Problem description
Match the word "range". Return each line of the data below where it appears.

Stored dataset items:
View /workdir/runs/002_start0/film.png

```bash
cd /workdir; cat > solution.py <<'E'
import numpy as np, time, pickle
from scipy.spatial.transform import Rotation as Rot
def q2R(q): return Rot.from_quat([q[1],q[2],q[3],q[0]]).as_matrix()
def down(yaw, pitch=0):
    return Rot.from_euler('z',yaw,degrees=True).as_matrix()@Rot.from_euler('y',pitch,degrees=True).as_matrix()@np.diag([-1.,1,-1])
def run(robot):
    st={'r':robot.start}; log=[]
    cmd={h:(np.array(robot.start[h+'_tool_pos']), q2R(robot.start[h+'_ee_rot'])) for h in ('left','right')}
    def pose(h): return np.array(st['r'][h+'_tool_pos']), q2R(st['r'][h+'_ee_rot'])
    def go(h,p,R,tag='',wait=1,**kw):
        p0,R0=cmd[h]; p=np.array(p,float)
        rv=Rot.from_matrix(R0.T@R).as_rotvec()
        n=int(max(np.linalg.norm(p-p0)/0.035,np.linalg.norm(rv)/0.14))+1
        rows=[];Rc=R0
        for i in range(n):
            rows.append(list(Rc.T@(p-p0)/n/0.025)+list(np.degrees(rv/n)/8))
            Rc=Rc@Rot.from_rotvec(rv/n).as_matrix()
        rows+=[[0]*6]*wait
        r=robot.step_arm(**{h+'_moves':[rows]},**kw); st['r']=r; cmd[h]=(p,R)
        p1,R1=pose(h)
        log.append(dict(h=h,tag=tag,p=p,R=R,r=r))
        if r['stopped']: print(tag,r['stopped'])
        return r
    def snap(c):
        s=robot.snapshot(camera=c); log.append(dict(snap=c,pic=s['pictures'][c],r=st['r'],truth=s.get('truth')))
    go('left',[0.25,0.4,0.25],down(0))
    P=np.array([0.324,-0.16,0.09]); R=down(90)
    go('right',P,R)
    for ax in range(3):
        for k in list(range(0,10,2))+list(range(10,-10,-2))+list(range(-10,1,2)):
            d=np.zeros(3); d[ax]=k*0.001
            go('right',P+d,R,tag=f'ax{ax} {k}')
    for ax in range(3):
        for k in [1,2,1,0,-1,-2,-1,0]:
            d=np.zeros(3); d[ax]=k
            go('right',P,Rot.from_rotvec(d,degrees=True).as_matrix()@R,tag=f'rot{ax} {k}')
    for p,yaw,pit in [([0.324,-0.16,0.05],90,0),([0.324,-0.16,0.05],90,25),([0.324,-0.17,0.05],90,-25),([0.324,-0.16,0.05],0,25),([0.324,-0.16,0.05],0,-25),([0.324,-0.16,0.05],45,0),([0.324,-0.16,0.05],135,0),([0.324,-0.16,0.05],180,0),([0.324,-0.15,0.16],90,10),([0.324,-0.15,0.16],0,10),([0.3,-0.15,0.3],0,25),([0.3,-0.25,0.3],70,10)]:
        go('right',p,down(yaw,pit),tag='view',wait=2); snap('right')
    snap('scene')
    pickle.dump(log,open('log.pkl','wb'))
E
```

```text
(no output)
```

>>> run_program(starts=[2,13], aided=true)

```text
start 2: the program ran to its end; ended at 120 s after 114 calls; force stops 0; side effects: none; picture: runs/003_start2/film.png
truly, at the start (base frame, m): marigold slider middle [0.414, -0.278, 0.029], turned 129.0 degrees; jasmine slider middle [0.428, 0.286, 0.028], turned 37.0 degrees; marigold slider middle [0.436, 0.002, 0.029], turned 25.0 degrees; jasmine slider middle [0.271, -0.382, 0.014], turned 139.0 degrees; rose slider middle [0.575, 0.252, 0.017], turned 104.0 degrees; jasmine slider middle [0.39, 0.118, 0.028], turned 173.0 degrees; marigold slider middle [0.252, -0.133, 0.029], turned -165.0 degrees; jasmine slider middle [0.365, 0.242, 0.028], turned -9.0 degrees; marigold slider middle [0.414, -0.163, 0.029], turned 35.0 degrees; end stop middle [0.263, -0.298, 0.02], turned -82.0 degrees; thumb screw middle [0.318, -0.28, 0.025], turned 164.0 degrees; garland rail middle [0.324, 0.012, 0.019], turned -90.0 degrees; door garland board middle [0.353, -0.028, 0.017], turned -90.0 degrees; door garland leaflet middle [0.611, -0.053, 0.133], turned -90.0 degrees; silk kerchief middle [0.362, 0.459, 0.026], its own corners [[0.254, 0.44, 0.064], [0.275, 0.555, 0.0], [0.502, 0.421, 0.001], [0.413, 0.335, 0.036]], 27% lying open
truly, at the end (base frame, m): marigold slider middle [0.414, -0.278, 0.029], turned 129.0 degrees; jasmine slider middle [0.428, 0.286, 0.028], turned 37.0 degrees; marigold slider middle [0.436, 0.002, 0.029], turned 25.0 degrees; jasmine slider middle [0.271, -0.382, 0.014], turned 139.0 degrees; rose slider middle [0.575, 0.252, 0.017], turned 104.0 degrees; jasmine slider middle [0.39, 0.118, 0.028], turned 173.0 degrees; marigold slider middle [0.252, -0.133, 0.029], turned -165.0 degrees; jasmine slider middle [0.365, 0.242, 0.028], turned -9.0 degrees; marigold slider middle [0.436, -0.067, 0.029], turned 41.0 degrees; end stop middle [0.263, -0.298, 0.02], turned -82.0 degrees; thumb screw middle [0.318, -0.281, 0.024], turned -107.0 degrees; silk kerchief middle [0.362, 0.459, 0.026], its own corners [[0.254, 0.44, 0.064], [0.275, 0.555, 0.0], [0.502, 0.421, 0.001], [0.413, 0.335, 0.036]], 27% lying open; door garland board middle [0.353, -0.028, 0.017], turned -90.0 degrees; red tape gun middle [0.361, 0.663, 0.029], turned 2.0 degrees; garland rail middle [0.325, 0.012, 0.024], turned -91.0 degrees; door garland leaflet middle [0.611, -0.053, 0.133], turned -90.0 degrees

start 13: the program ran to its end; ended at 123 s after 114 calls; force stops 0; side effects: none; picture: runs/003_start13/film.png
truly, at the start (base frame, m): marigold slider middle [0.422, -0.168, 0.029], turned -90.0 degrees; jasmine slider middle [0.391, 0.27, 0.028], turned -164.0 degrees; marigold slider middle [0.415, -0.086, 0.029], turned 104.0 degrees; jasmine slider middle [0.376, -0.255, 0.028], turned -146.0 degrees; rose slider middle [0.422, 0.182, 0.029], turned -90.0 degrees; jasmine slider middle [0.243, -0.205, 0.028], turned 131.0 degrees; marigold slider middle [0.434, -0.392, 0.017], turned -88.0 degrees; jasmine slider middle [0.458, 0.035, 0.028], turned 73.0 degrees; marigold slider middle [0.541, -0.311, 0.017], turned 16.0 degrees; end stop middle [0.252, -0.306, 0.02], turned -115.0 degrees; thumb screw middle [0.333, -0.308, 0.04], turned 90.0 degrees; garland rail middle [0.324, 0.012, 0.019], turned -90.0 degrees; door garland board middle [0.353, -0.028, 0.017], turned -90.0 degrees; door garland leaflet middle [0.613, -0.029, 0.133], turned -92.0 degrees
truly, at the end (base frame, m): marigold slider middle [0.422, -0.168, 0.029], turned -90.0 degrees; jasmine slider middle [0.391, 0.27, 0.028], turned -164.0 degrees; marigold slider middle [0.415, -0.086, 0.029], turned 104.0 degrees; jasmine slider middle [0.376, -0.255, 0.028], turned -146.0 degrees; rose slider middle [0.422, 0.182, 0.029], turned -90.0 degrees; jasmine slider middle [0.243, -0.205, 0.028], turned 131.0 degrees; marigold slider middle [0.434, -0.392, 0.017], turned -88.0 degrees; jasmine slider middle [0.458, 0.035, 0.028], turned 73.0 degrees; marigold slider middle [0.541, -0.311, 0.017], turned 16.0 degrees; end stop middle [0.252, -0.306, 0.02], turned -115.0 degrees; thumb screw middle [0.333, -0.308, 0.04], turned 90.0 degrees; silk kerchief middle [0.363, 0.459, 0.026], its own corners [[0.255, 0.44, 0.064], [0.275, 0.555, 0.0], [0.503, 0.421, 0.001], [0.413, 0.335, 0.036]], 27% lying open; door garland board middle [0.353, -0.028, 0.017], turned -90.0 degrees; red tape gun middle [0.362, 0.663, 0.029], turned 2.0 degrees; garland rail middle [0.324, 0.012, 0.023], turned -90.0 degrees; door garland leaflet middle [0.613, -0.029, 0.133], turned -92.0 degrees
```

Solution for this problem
        for i in range(n):
    for ax in range(3):
        for k in list(range(0,10,2))+list(range(10,-10,-2))+list(range(-10,1,2)):
    for ax in range(3):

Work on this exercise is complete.